The object of this paper is to compare the accuracy and the characteristic of various methods of solving the geodetic inverse problem for the geodesic lines which be in the standard case and special cases(antipodal, near antipodal, equatorial, and near equatorial situation) on the WGS84 reference ellipsoid. For this, the various algorithms (classical and recent solutions) to deal with the geodetic inverse problem are examined, and are programmed in order to evaluate the calculation ability of each method for the precise geodesic determination. The main factors of geodetic inverse problem, the distance and the forward azimuths between two points on the sphere(or ellipsoid) are determined by the 18 kinds of methods for the geodetic inverse solutions. After then, the results from the 17 kinds of methods in the both standard and special cases are compared with those from the Karney method as a reference.
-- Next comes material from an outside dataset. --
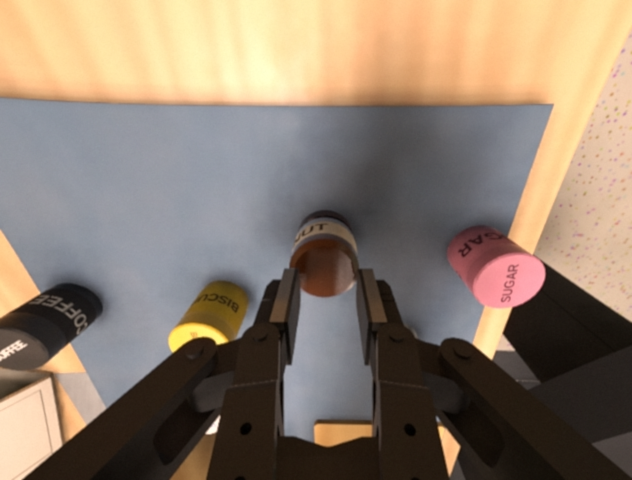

When judging these comparison, in case of the standard geodesics whose length do not exceed 100km, all of the methods show the almost same ability to Karney method. Whereas to the geodesics is longer than 4,000km, only two methods (Vincenty and Pittman) show the similar ability to the Karney method. In the cases of special geodesics, all methods except the Modified Vincenty method was not proper to solve the geodetic inverse problem through the comparison with Karney method. Therefore, it is needed to modify and compensate the algorithm of each methods by examining the various behaviors of geodesics on the special regions.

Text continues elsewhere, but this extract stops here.